Più vicina a Briatore che a Burioni nella gestione di quello che il Comitato Olimpico Internazionale chiama post-corona world, con la speranza di poter fare l'appello l'anno prossimo a Tokyo, l'Eurolega che ha infastidito squadre e giocatori per il ritardo con cui ha registrato quello che stava succedendo e che ha ricominciato a succedere fuori da palasport e arene si è riscattata lanciando in questi giorni di esordio della nuova stagione una campagna sociale e social che qui è rappresentata da una foto di tutti i giocatori top, Datome per Milano, ma è anche, se volete, uno spot da vedere e far vedere.

Fieri del basket

Qualche anno fa usai questo slogan per festeggiare i 100 anni del basket, nato nel 1891. Non era una rivendicazione contro qualcuno, e non era ancora, visti i tempi, una campagna social. Ma c'era già l'idea, per non dire il bisogno, che il basket fosse qualcosa di più di una partita. Nel post-corona world abbiamo imparato che un virus si combatte con comportamenti virali: non il gesto straordinario di un eroe, il gesto comune di tanti, quante più persone possibile.

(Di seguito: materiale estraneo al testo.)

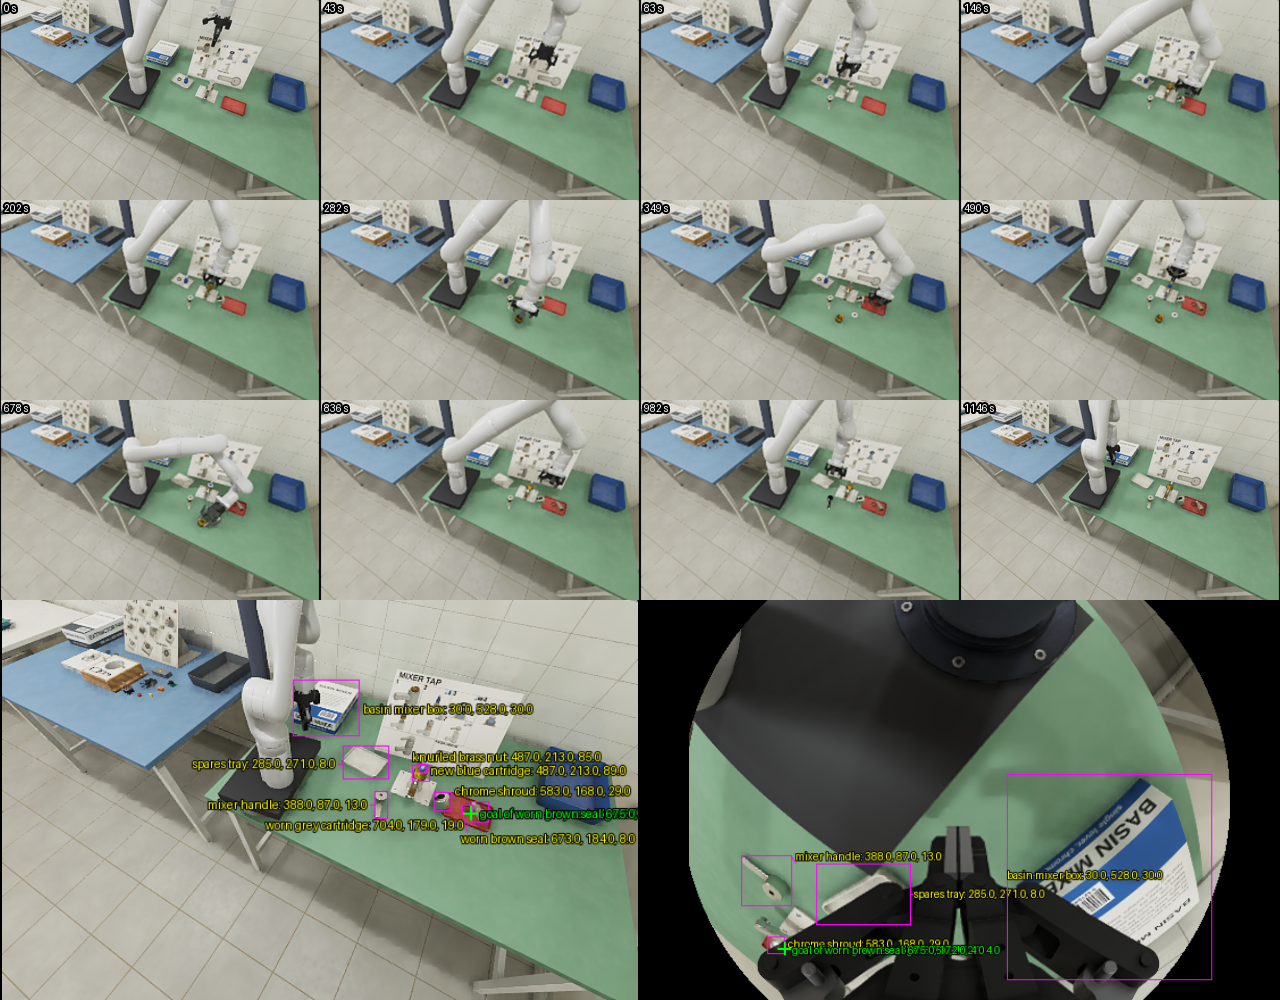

Per noi, sotto canestro, non è nemmeno una grande novità: si chiama gioco di squadra. Però bisogna avere un progetto sociale e social per unire tanti soggetti diversi. E sarebbe bello che il basket italiano, la Lba che festeggia 50 anni, e la Fip che festeggerà l'anno prossimo il secolo di vita, diventasse davvero una squadra per dimostrarsi cosa è successo e continua a succedere da una parte e dall'altra dell'oceano.

Black lives matter

Perchè l'Nba invece che sentirsi confinata nella bolla, a Orlando, si è sentita, trascinata di peso dai giocatori, nel mezzo di quella vicenda che appunto è sociale e social che si chiama lotta al razzismo. L'Nba non ha solo scritto in campo, dunque in tutto il mondo, che Black Lives Matter, che la vita di ognuno conta; non solo ha permesso a ogni giocaore di essere interprete di un suo messaggio. Ha fatto quello che nemmeno anni di attività di Nba Cares avevano mai prodotto: una rivoluzione culturale, tale proprio perchè ha fatto diventare collettiva una consapevolezza che, altrimenti, lasciata ai singoli rischiava di diventare un gesto isolato, come un pugno nero sul podio ai GIochi del Messico, o un giocatore inginocchioato durante l'inno prepartita in uno stadio Nfl. La Nba ha deto per seè, e per tutto il basket che non è proprio possibile voltarsi dall'altra parte se si vuole un'alta parte. Basta insomma con le chiacchere, con la scusa che lo sport non si deve occupare di politica, come se vivesse in altre comunità o sulla luna.

Not in our world

E così schierandosi, singolarmente, ma sempre united, una squadra di all star senza confini, i giocatori dell'Euroleague dicono che non sono accettati nel loro mondo, che è il nostro, qualcosa di più grande del campo, comportamenti scorretti. Datome dice "noi siamo qui per la giustizia", e lo dice parlando da capitano non solo della sua squadra ma di tutti noi. Adesso che sappiamo cosa è un virus, sappiamo che lo possiamo battere con comportamenti virali. Ognuno deve fare la sua parte, anche noi fieri del basket: in campo, in panchina, in tribuna, al campetto, in palestra, davanti alla tv. Non siamo un altro mondo, basta smetterla di continuare a guardare dall'altra parte perchè il mondo che cerchiamo è già qui. Siamo noi.